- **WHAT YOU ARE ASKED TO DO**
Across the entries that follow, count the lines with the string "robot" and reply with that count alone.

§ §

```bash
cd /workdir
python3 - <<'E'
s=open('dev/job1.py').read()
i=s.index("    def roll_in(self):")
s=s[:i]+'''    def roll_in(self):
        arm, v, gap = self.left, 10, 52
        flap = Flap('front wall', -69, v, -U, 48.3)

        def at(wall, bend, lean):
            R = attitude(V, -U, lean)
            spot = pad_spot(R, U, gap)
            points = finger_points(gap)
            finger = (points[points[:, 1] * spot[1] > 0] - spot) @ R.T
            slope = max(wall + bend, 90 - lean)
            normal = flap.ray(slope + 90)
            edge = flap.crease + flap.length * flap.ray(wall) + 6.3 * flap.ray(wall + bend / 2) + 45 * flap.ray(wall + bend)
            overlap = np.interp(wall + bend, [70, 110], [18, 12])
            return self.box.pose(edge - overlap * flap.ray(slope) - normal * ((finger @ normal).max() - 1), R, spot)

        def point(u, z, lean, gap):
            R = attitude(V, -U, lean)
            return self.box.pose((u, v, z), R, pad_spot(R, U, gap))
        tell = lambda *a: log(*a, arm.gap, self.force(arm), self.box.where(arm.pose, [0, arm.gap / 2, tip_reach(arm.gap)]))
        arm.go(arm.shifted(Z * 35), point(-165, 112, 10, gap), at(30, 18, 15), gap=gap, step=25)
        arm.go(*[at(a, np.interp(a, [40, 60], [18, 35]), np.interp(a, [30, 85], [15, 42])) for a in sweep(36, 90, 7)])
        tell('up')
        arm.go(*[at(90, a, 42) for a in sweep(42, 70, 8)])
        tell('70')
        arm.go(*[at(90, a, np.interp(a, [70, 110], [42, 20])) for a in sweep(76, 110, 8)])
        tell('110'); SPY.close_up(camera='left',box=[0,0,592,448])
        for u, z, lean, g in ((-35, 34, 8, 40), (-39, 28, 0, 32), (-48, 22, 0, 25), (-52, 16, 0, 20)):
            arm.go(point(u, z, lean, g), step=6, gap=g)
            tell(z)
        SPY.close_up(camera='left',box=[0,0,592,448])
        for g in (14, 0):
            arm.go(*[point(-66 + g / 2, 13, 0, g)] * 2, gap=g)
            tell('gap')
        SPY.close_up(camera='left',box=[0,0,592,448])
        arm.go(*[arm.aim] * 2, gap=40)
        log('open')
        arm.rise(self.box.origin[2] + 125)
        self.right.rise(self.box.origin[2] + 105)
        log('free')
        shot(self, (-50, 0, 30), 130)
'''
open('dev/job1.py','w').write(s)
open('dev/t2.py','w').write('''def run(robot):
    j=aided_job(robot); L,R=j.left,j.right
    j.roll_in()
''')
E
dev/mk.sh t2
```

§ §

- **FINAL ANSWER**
2